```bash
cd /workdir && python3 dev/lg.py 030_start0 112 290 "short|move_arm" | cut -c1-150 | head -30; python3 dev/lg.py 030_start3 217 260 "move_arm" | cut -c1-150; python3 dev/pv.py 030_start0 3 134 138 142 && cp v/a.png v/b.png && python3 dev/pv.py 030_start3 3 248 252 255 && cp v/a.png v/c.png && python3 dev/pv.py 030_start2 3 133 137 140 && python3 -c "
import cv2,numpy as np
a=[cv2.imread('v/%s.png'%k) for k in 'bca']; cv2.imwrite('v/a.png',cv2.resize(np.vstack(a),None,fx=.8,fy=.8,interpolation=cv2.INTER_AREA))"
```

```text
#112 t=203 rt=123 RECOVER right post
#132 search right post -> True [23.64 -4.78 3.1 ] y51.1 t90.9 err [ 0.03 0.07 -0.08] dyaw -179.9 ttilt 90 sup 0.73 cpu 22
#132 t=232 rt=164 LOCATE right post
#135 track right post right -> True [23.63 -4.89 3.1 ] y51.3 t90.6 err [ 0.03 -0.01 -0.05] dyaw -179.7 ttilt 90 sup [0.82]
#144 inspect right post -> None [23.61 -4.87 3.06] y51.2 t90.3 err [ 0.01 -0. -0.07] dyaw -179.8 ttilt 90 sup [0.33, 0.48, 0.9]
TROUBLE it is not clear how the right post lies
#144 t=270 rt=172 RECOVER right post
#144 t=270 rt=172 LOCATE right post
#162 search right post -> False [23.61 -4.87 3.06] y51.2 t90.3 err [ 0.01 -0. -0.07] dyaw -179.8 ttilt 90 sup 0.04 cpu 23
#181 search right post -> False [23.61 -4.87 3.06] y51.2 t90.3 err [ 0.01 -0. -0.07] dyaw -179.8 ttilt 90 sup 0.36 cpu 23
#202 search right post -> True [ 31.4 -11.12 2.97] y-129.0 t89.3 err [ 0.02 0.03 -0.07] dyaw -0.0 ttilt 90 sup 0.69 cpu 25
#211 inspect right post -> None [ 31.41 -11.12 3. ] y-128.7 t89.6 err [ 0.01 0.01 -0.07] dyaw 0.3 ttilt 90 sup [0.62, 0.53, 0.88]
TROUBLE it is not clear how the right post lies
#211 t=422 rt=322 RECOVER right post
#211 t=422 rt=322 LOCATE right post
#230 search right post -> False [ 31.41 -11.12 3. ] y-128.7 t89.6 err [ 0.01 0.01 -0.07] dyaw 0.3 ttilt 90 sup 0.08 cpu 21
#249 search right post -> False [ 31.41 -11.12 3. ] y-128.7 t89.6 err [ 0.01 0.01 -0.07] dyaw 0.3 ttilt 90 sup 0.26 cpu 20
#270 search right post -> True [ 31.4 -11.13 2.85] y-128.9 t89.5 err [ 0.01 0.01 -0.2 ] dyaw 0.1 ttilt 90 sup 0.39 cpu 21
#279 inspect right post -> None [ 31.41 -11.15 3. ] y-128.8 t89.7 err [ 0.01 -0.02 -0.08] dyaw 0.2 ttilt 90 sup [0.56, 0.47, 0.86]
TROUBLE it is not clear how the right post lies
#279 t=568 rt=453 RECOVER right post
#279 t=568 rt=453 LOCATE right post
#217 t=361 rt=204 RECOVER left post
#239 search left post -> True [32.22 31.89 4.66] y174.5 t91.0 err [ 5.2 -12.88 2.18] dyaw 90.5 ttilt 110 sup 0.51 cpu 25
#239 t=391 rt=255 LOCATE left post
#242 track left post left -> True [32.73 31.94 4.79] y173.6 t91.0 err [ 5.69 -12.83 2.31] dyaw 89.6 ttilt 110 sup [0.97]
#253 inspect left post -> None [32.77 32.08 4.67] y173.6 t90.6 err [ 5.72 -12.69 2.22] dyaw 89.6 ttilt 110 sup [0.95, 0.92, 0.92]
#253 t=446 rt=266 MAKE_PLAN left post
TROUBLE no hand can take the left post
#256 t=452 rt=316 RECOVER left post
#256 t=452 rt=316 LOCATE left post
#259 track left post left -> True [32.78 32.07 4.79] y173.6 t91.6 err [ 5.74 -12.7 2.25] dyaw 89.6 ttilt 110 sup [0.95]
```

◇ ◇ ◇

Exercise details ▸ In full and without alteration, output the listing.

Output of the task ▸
```bash
cd /workdir && python3 dev/lg.py 030_start0 112 290 "short|move_arm" | cut -c1-150 | head -30; python3 dev/lg.py 030_start3 217 260 "move_arm" | cut -c1-150; python3 dev/pv.py 030_start0 3 134 138 142 && cp v/a.png v/b.png && python3 dev/pv.py 030_start3 3 248 252 255 && cp v/a.png v/c.png && python3 dev/pv.py 030_start2 3 133 137 140 && python3 -c "
import cv2,numpy as np
a=[cv2.imread('v/%s.png'%k) for k in 'bca']; cv2.imwrite('v/a.png',cv2.resize(np.vstack(a),None,fx=.8,fy=.8,interpolation=cv2.INTER_AREA))"
```

```text
#112 t=203 rt=123 RECOVER right post
#132 search right post -> True [23.64 -4.78 3.1 ] y51.1 t90.9 err [ 0.03 0.07 -0.08] dyaw -179.9 ttilt 90 sup 0.73 cpu 22
#132 t=232 rt=164 LOCATE right post
#135 track right post right -> True [23.63 -4.89 3.1 ] y51.3 t90.6 err [ 0.03 -0.01 -0.05] dyaw -179.7 ttilt 90 sup [0.82]
#144 inspect right post -> None [23.61 -4.87 3.06] y51.2 t90.3 err [ 0.01 -0. -0.07] dyaw -179.8 ttilt 90 sup [0.33, 0.48, 0.9]
TROUBLE it is not clear how the right post lies
#144 t=270 rt=172 RECOVER right post
#144 t=270 rt=172 LOCATE right post
#162 search right post -> False [23.61 -4.87 3.06] y51.2 t90.3 err [ 0.01 -0. -0.07] dyaw -179.8 ttilt 90 sup 0.04 cpu 23
#181 search right post -> False [23.61 -4.87 3.06] y51.2 t90.3 err [ 0.01 -0. -0.07] dyaw -179.8 ttilt 90 sup 0.36 cpu 23
#202 search right post -> True [ 31.4 -11.12 2.97] y-129.0 t89.3 err [ 0.02 0.03 -0.07] dyaw -0.0 ttilt 90 sup 0.69 cpu 25
#211 inspect right post -> None [ 31.41 -11.12 3. ] y-128.7 t89.6 err [ 0.01 0.01 -0.07] dyaw 0.3 ttilt 90 sup [0.62, 0.53, 0.88]
TROUBLE it is not clear how the right post lies
#211 t=422 rt=322 RECOVER right post
#211 t=422 rt=322 LOCATE right post
#230 search right post -> False [ 31.41 -11.12 3. ] y-128.7 t89.6 err [ 0.01 0.01 -0.07] dyaw 0.3 ttilt 90 sup 0.08 cpu 21
#249 search right post -> False [ 31.41 -11.12 3. ] y-128.7 t89.6 err [ 0.01 0.01 -0.07] dyaw 0.3 ttilt 90 sup 0.26 cpu 20
#270 search right post -> True [ 31.4 -11.13 2.85] y-128.9 t89.5 err [ 0.01 0.01 -0.2 ] dyaw 0.1 ttilt 90 sup 0.39 cpu 21
#279 inspect right post -> None [ 31.41 -11.15 3. ] y-128.8 t89.7 err [ 0.01 -0.02 -0.08] dyaw 0.2 ttilt 90 sup [0.56, 0.47, 0.86]
TROUBLE it is not clear how the right post lies
#279 t=568 rt=453 RECOVER right post
#279 t=568 rt=453 LOCATE right post
#217 t=361 rt=204 RECOVER left post
#239 search left post -> True [32.22 31.89 4.66] y174.5 t91.0 err [ 5.2 -12.88 2.18] dyaw 90.5 ttilt 110 sup 0.51 cpu 25
#239 t=391 rt=255 LOCATE left post
#242 track left post left -> True [32.73 31.94 4.79] y173.6 t91.0 err [ 5.69 -12.83 2.31] dyaw 89.6 ttilt 110 sup [0.97]
#253 inspect left post -> None [32.77 32.08 4.67] y173.6 t90.6 err [ 5.72 -12.69 2.22] dyaw 89.6 ttilt 110 sup [0.95, 0.92, 0.92]
#253 t=446 rt=266 MAKE_PLAN left post
TROUBLE no hand can take the left post
#256 t=452 rt=316 RECOVER left post
#256 t=452 rt=316 LOCATE left post
#259 track left post left -> True [32.78 32.07 4.79] y173.6 t91.6 err [ 5.74 -12.7 2.25] dyaw 89.6 ttilt 110 sup [0.95]
```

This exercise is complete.